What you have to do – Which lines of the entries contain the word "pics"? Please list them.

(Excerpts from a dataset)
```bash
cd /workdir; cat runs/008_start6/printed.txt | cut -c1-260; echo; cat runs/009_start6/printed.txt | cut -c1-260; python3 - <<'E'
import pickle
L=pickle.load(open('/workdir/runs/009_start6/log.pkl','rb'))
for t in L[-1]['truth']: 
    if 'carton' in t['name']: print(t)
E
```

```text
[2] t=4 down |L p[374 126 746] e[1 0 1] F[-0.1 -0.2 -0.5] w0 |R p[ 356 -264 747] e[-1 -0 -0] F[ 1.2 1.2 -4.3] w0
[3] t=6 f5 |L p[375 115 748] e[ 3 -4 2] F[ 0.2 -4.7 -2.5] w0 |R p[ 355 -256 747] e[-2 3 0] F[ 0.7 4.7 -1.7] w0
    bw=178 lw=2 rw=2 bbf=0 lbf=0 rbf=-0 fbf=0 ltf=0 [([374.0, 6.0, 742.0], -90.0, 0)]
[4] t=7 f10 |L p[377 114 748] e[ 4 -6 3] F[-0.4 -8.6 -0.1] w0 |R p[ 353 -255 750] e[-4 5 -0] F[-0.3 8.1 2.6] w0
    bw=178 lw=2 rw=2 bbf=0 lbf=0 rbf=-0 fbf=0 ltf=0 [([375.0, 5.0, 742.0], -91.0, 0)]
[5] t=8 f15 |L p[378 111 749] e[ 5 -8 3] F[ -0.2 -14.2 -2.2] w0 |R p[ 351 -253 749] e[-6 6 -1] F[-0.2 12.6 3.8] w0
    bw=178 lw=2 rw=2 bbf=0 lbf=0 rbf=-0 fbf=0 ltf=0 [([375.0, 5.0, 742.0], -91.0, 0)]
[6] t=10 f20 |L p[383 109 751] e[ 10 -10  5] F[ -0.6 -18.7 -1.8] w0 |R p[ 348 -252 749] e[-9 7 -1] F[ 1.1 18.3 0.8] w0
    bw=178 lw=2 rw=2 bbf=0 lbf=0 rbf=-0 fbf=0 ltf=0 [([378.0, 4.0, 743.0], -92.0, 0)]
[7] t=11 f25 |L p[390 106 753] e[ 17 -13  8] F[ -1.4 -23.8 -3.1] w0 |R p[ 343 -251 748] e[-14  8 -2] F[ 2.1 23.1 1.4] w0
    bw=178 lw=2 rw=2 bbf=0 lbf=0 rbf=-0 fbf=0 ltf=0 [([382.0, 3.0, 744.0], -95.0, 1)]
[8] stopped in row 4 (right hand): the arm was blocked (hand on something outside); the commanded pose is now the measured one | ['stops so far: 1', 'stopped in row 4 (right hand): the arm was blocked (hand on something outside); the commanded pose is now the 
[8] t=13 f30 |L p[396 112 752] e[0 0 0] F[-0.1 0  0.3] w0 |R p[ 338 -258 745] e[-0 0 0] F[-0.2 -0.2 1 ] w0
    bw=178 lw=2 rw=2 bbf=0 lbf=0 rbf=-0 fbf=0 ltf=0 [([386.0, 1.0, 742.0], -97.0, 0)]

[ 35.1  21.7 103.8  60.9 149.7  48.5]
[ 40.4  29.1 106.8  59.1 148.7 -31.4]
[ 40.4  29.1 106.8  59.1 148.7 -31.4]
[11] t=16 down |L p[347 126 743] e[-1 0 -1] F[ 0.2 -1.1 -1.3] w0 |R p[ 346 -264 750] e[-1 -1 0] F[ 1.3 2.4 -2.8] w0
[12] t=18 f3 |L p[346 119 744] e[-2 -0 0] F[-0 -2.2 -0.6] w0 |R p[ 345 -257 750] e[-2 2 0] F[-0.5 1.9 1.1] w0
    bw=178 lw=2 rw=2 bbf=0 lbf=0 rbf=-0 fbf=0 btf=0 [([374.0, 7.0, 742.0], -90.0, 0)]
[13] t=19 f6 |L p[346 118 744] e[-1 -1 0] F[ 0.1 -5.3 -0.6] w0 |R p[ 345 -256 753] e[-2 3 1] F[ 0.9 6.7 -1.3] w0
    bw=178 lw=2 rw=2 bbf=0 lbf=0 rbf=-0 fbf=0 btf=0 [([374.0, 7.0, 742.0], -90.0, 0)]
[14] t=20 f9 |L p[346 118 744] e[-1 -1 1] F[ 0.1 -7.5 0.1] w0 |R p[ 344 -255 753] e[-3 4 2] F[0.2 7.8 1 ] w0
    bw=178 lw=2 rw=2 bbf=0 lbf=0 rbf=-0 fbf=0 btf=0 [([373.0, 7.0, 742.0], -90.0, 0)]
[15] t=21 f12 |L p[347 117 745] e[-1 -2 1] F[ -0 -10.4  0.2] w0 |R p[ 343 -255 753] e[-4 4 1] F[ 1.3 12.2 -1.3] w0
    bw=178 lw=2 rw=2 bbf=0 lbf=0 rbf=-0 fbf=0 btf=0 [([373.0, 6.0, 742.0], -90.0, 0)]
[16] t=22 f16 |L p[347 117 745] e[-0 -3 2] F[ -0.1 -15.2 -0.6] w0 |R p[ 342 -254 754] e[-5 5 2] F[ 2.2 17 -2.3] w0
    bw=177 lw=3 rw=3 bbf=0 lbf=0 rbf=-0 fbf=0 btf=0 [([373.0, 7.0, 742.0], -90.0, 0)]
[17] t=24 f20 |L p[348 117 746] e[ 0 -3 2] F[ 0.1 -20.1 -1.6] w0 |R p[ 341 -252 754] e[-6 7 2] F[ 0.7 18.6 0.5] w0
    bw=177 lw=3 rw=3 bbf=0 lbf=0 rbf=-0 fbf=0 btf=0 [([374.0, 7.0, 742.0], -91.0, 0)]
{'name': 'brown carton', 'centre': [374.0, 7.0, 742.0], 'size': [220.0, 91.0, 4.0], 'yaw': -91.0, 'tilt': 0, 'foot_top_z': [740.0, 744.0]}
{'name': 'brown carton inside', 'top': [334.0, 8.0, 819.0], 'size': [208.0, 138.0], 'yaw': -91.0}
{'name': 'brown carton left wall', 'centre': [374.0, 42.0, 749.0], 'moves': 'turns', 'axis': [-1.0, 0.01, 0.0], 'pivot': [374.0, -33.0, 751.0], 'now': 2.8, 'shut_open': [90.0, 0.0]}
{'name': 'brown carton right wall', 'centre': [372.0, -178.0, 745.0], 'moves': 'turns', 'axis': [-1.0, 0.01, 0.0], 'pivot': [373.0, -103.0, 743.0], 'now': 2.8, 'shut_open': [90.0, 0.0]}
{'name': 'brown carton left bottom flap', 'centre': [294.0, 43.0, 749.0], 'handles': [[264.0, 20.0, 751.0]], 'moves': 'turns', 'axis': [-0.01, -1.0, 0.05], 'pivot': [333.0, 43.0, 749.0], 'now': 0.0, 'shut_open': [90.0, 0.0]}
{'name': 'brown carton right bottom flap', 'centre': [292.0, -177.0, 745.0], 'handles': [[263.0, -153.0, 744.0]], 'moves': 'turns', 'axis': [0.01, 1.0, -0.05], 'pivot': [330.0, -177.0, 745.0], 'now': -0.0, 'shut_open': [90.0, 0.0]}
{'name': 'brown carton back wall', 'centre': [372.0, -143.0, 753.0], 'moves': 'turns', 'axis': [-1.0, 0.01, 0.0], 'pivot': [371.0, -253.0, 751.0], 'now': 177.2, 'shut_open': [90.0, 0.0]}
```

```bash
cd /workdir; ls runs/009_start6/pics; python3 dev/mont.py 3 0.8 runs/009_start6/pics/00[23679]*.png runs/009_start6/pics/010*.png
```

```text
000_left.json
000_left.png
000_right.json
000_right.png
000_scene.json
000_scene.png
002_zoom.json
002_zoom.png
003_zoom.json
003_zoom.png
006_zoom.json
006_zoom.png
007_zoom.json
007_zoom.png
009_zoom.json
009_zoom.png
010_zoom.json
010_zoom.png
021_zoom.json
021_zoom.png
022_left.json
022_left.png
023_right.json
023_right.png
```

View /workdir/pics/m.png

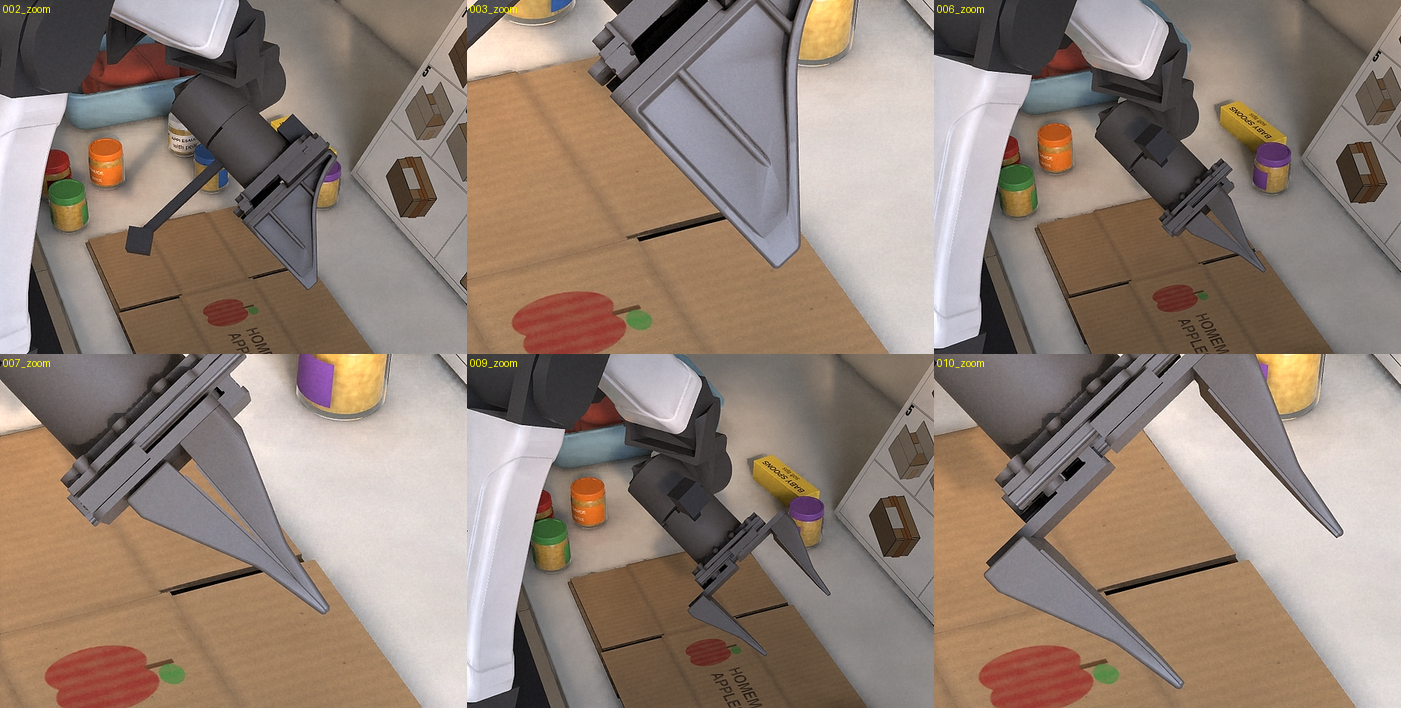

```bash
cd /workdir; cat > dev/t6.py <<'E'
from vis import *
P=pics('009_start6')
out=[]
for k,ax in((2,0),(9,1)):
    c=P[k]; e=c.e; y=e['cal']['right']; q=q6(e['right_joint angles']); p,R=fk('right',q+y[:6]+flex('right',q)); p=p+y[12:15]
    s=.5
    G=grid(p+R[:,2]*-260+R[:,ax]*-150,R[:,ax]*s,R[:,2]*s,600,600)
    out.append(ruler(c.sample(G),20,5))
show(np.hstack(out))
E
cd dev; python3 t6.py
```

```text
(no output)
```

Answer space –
cd /workdir; ls runs/009_start6/pics; python3 dev/mont.py 3 0.8 runs/009_start6/pics/00[23679]*.png runs/009_start6/pics/010*.png
View /workdir/pics/m.png
P=pics('009_start6')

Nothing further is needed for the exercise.